Politics & Policy

An Inverted System

From the March 19, 2012, issue of NR.

The Founders of this country, according to lore, created a system in which federal and state power balanced each other. During the New Deal, however, the Supreme Court stopped maintaining that balance. In Wickard v. Filburn (1942), the Court allowed the federal government to shove the states aside to regulate purely intrastate activity (specifically, to tell a farmer to stop growing wheat to feed his cattle). Since that time, the federal government has seized more and more power at the expense of the states. In recent years, however, the Court has tried to move back toward the Founders’ view of the rights and dignity of the states.

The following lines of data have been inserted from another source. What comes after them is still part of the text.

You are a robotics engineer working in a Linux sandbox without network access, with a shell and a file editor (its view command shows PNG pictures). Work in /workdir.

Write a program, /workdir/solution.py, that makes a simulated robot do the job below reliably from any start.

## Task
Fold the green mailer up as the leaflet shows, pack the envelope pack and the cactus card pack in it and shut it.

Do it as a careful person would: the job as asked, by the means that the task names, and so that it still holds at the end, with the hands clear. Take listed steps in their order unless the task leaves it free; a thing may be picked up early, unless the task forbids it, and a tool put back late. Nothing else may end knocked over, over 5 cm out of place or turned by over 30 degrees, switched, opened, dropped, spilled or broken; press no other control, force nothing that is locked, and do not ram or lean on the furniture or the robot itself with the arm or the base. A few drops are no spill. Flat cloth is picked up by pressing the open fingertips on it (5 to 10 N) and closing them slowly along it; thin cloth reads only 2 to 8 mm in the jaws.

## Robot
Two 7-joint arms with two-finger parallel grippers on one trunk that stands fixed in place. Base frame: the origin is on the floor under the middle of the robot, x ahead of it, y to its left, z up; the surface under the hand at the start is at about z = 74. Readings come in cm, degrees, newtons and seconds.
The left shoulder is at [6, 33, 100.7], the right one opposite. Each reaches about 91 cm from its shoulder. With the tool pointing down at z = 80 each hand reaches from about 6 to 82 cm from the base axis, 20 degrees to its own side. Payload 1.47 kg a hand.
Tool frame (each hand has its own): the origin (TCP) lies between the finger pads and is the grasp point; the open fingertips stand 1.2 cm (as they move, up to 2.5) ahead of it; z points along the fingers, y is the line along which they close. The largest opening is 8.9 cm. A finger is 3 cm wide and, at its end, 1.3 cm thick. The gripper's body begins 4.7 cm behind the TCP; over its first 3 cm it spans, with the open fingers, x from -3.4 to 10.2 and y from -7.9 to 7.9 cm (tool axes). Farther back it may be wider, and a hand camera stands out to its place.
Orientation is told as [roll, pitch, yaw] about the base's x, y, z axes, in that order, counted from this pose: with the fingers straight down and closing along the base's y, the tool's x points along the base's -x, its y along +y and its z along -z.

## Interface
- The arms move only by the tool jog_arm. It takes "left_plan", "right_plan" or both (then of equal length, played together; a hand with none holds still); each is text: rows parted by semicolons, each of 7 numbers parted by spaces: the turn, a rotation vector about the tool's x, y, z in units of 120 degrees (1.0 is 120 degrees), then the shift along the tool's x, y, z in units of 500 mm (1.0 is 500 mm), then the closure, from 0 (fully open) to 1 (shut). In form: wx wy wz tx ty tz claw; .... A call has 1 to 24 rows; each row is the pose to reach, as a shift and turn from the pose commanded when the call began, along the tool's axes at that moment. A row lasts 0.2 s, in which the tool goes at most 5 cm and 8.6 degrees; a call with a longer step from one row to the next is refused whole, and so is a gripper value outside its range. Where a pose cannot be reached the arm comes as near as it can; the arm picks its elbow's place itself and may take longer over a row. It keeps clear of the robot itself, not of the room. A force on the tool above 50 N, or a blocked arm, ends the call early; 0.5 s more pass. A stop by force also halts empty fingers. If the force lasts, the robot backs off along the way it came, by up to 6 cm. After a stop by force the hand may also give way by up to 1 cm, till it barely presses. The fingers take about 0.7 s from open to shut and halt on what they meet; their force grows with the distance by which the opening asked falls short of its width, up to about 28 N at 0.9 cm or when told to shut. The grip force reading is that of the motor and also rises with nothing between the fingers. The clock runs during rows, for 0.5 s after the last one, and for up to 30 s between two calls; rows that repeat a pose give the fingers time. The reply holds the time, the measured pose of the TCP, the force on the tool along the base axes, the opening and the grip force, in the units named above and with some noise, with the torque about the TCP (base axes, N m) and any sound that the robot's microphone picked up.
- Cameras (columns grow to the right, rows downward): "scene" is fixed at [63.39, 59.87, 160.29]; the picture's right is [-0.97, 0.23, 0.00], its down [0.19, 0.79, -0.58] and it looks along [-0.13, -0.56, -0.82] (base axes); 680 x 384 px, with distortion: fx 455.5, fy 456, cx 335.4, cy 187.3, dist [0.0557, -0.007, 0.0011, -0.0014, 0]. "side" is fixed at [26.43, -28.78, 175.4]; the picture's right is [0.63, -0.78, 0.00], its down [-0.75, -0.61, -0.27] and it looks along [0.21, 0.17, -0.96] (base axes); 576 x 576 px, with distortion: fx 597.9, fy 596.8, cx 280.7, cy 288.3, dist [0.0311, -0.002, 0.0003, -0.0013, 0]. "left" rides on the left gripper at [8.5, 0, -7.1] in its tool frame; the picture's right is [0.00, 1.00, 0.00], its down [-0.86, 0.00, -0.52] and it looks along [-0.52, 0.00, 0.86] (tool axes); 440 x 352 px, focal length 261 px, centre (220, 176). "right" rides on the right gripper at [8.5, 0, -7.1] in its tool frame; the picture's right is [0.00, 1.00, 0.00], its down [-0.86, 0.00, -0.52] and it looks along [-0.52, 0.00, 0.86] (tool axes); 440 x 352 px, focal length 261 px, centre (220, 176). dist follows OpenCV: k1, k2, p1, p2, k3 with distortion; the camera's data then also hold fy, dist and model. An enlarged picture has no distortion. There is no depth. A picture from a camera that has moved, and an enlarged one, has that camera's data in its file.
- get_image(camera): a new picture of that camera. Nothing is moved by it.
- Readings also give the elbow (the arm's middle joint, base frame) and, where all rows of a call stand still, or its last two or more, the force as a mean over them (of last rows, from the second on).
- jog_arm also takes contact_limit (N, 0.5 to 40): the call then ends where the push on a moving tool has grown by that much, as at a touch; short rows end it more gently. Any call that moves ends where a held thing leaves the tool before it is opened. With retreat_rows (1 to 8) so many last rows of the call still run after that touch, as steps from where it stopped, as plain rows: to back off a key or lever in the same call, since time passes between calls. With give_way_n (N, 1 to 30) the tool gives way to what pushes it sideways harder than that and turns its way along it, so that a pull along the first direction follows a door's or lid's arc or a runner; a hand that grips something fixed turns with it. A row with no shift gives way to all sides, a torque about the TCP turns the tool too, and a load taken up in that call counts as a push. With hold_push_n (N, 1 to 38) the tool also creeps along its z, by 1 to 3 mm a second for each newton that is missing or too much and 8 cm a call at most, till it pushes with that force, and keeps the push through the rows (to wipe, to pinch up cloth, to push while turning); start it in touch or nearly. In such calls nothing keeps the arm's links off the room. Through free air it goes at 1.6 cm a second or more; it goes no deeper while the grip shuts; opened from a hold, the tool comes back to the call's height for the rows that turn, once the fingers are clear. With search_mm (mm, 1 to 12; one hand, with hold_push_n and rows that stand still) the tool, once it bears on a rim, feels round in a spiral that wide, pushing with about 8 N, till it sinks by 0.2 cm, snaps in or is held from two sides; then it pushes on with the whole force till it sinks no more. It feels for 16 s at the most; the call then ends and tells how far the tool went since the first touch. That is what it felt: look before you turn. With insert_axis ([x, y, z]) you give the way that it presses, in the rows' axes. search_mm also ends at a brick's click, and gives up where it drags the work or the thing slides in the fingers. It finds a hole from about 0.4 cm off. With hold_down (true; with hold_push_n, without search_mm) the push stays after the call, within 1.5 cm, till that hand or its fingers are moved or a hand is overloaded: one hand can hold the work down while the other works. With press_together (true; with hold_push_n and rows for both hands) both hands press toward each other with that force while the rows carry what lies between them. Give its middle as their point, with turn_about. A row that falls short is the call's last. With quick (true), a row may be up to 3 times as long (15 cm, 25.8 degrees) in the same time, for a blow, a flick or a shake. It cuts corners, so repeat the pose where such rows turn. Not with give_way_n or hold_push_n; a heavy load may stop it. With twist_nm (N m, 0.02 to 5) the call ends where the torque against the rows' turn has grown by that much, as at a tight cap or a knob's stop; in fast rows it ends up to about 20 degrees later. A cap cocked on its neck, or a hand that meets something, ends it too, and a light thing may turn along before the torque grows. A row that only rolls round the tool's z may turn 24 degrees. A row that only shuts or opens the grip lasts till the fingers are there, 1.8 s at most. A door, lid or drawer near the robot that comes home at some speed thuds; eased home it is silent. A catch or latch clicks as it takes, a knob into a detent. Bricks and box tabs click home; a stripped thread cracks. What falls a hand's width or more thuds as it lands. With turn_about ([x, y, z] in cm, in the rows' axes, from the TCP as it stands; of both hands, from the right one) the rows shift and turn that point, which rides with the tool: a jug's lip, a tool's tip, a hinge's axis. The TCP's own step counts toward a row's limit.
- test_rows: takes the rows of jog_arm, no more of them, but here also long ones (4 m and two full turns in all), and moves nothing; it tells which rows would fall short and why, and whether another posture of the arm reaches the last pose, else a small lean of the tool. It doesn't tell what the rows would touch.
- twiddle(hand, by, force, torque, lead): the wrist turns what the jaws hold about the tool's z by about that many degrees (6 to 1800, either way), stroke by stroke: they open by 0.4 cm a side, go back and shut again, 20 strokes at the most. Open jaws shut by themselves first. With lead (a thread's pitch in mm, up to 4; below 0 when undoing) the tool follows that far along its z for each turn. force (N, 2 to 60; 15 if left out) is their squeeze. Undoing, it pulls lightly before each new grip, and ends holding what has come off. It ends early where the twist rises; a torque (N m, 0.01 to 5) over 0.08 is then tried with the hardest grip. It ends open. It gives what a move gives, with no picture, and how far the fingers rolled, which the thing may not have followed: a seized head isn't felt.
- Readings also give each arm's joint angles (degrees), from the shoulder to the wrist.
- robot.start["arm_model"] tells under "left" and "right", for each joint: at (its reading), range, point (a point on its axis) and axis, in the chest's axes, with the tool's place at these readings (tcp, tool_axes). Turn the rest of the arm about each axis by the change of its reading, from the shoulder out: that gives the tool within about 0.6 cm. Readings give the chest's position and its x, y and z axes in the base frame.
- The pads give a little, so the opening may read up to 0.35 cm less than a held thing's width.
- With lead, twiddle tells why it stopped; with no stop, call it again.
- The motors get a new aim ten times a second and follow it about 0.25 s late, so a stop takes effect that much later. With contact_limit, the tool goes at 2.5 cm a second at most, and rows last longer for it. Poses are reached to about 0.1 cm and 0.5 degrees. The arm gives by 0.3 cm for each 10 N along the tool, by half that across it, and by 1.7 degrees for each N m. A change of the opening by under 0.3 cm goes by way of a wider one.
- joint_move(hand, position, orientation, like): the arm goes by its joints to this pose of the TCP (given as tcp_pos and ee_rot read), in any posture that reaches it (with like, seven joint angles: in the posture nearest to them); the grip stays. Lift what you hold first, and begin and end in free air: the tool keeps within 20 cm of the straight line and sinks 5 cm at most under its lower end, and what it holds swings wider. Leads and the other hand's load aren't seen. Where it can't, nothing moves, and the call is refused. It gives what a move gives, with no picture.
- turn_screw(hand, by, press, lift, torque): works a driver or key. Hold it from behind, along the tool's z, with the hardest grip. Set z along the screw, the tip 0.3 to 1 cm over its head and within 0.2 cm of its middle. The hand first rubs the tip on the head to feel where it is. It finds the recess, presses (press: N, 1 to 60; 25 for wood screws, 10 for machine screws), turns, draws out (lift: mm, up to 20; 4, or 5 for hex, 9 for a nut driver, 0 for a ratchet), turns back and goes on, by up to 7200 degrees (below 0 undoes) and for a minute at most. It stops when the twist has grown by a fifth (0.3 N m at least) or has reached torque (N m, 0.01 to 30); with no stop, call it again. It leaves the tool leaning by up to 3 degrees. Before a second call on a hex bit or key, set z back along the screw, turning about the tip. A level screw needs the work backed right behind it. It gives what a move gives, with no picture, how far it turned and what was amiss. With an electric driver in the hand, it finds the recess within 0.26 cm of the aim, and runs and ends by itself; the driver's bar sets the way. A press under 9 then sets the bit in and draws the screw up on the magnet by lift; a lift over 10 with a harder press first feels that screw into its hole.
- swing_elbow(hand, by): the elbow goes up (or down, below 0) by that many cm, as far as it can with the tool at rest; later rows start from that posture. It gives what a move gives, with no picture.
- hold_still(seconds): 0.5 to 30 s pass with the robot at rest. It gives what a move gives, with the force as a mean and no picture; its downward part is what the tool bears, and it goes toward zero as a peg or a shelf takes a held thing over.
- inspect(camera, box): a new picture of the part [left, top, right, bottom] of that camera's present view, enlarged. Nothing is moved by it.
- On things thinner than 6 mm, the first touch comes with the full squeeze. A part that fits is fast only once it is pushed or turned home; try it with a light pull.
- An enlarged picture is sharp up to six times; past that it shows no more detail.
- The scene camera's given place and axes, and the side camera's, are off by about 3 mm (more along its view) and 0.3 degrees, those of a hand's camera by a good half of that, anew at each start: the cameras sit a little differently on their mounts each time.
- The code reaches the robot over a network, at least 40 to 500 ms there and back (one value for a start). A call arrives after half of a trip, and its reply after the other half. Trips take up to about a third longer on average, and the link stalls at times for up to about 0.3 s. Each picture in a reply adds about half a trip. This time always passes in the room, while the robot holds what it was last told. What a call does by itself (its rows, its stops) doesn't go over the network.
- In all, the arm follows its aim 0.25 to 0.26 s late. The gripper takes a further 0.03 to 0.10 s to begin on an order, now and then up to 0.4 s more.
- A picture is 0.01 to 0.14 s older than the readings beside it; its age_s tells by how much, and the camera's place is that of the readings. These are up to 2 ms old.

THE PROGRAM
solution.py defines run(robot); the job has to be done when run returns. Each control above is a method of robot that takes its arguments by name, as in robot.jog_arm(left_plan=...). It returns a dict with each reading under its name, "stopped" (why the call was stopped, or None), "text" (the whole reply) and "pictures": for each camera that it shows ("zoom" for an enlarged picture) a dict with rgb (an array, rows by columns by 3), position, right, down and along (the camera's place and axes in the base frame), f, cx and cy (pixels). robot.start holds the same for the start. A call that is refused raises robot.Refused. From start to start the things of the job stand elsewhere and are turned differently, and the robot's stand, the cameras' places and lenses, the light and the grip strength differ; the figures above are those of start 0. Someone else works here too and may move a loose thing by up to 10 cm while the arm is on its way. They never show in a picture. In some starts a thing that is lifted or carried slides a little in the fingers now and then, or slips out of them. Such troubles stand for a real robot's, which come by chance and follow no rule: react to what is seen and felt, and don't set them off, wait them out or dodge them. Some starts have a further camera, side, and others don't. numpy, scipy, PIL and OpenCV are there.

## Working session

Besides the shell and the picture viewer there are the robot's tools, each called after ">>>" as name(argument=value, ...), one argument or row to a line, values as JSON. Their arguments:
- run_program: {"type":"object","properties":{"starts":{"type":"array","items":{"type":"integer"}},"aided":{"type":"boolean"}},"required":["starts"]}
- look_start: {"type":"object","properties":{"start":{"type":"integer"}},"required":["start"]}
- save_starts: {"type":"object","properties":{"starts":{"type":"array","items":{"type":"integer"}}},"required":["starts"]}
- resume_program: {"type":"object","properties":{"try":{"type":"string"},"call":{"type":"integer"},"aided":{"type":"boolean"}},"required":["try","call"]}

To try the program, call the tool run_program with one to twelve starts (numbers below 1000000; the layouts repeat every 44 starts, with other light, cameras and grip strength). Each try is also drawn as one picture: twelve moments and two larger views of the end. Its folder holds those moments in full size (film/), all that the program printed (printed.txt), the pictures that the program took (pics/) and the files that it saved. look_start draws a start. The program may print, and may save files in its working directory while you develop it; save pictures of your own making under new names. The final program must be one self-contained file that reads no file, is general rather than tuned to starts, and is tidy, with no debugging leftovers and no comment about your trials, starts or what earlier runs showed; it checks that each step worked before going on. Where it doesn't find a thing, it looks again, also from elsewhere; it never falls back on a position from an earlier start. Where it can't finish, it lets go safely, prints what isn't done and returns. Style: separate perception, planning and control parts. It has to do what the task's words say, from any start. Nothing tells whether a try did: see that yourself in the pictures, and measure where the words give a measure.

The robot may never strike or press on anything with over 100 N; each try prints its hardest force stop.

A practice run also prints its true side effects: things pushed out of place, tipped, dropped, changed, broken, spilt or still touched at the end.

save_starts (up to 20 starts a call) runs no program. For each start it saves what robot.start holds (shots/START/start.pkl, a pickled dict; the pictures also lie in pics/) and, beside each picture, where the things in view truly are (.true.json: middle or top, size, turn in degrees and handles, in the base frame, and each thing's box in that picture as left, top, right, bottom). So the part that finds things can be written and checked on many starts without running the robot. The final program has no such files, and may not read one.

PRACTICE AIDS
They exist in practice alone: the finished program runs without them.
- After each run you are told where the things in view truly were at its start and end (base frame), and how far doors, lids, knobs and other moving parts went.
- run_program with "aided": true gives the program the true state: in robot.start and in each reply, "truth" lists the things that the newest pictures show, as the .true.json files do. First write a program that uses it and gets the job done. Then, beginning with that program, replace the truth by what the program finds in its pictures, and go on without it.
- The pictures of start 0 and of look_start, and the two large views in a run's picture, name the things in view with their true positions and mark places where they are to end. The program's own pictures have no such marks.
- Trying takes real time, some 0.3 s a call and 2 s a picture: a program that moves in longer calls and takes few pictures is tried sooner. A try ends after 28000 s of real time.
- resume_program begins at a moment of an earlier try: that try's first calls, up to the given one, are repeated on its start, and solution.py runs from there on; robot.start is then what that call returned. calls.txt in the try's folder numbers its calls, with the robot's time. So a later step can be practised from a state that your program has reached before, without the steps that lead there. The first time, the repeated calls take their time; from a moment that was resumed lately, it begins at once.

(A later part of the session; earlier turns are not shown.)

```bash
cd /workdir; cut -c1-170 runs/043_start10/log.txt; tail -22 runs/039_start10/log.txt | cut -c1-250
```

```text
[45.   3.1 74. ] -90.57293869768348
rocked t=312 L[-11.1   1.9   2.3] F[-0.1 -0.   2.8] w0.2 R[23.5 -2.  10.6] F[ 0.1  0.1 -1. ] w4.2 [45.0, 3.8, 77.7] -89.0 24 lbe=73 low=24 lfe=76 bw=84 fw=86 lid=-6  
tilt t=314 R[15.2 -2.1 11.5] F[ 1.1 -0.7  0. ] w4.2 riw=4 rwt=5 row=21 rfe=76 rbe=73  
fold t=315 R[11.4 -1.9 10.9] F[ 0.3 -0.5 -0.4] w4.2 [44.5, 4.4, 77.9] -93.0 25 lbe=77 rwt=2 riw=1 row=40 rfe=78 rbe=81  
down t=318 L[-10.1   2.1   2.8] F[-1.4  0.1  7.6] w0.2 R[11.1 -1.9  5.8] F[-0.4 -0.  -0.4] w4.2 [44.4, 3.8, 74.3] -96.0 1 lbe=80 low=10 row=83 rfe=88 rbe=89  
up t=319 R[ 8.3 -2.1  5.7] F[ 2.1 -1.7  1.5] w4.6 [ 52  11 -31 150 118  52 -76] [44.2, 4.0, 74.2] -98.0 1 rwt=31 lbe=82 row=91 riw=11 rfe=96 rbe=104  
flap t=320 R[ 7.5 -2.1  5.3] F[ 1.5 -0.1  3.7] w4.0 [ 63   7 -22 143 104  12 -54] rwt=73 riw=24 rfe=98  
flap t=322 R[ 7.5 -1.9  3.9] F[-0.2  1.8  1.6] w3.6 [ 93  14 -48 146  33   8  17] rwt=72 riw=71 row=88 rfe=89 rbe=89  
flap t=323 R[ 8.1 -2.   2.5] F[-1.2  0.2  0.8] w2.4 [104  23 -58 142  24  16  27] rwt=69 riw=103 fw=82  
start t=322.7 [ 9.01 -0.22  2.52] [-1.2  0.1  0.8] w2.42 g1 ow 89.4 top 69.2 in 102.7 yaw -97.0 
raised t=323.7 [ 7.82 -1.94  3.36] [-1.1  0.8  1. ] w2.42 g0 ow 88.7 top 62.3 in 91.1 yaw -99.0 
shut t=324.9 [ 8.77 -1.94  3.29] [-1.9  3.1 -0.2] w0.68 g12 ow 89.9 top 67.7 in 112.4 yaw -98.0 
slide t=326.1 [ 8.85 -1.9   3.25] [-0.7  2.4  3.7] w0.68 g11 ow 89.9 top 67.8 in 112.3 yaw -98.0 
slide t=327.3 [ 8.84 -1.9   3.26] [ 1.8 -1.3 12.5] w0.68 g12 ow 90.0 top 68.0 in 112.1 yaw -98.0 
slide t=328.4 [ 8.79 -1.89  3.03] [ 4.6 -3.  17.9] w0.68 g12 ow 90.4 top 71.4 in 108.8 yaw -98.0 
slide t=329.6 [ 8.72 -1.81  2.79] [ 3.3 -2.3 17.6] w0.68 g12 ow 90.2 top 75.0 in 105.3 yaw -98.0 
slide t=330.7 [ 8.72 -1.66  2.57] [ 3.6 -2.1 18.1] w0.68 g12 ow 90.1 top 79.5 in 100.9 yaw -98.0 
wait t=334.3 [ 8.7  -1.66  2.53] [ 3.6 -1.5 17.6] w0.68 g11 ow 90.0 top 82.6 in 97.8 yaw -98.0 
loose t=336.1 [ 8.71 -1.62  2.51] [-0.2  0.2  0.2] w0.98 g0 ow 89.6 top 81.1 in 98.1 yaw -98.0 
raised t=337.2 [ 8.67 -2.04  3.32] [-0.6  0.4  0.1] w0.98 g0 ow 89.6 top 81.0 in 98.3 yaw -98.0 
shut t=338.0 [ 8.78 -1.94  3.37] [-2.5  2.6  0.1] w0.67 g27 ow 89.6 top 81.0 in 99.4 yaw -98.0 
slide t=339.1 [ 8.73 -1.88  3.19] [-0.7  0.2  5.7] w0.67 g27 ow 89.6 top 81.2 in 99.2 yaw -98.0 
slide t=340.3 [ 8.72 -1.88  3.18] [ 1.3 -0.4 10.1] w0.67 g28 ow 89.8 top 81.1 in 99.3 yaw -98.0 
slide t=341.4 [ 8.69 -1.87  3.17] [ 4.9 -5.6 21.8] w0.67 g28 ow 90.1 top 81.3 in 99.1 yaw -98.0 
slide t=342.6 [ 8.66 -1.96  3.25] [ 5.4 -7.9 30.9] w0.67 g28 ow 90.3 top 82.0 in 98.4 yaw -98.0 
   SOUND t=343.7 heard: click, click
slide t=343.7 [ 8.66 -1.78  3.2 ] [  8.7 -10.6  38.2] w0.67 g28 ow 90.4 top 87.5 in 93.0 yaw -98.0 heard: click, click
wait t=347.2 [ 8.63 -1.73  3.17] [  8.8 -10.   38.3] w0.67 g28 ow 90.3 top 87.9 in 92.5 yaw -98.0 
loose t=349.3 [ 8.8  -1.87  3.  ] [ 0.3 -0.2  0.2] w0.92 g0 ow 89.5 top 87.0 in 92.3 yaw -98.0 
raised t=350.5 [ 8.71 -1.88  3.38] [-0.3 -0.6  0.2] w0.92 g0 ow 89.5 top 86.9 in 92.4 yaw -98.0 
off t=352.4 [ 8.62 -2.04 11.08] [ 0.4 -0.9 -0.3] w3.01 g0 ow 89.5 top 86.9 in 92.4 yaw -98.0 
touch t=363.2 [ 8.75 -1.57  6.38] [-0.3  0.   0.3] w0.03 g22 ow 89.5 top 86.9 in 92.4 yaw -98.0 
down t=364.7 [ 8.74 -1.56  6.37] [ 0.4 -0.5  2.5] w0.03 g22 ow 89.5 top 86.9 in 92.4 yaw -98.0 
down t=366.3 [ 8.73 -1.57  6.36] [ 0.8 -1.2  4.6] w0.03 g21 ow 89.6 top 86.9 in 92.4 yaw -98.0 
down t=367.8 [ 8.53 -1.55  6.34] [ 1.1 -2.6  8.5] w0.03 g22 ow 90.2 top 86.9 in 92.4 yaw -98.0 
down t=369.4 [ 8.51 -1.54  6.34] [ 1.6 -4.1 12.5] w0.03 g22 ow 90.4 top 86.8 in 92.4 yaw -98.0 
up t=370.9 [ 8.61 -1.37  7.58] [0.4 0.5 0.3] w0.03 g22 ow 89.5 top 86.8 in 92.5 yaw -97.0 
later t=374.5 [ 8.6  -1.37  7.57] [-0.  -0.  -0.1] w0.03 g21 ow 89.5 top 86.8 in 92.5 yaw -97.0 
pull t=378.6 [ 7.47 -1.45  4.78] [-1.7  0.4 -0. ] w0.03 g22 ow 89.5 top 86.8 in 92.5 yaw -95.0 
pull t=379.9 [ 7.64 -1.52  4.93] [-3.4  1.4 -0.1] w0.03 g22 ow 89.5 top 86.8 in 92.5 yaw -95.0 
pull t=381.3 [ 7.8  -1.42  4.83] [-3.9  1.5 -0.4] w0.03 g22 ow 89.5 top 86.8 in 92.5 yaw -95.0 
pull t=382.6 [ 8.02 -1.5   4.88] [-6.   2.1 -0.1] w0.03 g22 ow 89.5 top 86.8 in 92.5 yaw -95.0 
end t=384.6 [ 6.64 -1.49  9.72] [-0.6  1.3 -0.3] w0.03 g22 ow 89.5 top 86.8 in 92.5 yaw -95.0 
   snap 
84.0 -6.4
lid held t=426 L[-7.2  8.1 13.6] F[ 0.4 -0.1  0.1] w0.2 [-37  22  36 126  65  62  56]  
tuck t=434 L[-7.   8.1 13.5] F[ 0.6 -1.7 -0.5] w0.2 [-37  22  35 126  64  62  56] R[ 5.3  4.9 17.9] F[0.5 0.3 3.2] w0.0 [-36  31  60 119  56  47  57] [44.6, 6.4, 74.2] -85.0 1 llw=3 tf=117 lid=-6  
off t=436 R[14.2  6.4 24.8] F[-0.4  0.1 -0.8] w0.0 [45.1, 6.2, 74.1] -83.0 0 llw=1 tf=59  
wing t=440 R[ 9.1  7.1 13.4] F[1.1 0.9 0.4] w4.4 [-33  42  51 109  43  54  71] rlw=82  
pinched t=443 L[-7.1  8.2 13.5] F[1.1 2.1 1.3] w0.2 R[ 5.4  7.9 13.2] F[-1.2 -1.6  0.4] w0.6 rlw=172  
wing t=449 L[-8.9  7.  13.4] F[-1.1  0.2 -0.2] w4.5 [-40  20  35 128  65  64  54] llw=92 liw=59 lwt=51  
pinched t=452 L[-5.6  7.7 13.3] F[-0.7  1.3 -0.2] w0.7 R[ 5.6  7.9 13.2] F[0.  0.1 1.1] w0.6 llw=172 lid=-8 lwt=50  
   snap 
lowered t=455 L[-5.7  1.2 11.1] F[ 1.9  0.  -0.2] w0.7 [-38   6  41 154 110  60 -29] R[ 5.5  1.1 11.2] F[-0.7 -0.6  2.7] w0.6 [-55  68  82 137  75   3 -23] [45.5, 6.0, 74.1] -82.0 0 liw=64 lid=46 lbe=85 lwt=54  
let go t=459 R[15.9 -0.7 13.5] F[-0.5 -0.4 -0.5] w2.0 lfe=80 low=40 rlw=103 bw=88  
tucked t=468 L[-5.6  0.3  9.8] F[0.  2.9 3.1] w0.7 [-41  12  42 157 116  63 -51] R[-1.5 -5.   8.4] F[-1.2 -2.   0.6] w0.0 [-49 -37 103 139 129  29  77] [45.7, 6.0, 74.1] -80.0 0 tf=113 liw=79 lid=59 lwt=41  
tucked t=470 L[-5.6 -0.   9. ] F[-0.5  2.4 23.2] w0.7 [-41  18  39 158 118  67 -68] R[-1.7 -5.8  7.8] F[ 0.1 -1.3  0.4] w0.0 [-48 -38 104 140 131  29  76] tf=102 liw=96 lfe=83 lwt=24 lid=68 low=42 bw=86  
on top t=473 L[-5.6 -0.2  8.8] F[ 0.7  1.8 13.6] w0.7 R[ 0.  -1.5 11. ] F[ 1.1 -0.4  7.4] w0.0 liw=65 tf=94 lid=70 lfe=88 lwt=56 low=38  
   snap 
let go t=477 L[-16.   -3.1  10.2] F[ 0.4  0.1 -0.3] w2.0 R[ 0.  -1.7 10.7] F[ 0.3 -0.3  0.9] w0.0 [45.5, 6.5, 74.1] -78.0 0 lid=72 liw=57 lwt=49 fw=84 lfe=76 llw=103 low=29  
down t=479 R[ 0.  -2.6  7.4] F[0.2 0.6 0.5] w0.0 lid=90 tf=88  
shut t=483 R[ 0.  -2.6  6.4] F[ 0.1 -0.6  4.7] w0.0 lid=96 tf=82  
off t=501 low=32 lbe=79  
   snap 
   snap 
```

Michael S. Greve, a scholar at the American Enterprise Institute, has written The Upside-Down Constitution to tell you that all of the above is wrong. “Balance” is precisely the wrong way to look at the constitutional allocation of responsibilities, implying as it does that the state usurpation of a federal power could somehow compensate for the federal usurpation of a state power. The Constitution established a division rather than a balance of powers, and it did so not to protect the interests of the states but to safeguard accountability and competition (although the Founders did not use those exact words).

Thus, under the Constitution, the federal government exercises its limited powers by acting directly on people rather than through the states. That way, if a governmental function is performed badly, one level of government may be held responsible: The federal government cannot blame states’ foot-dragging while the states blame poor federal leadership.

For an example of the Constitution’s protection of competition and commerce, consider its limits on states’ taxing powers. Several provisions of the Constitution block state governments from taxing economic activity outside their borders. The Constitution does not harmonize tax rates among states (something many modern constitutions do for subnational units of government). And it forbids states to enter a compact to harmonize their rates without congressional approval. So people and businesses can move to low-tax states; states must therefore compete with one another for residents; and that competition produces favorable conditions for the growth of commerce.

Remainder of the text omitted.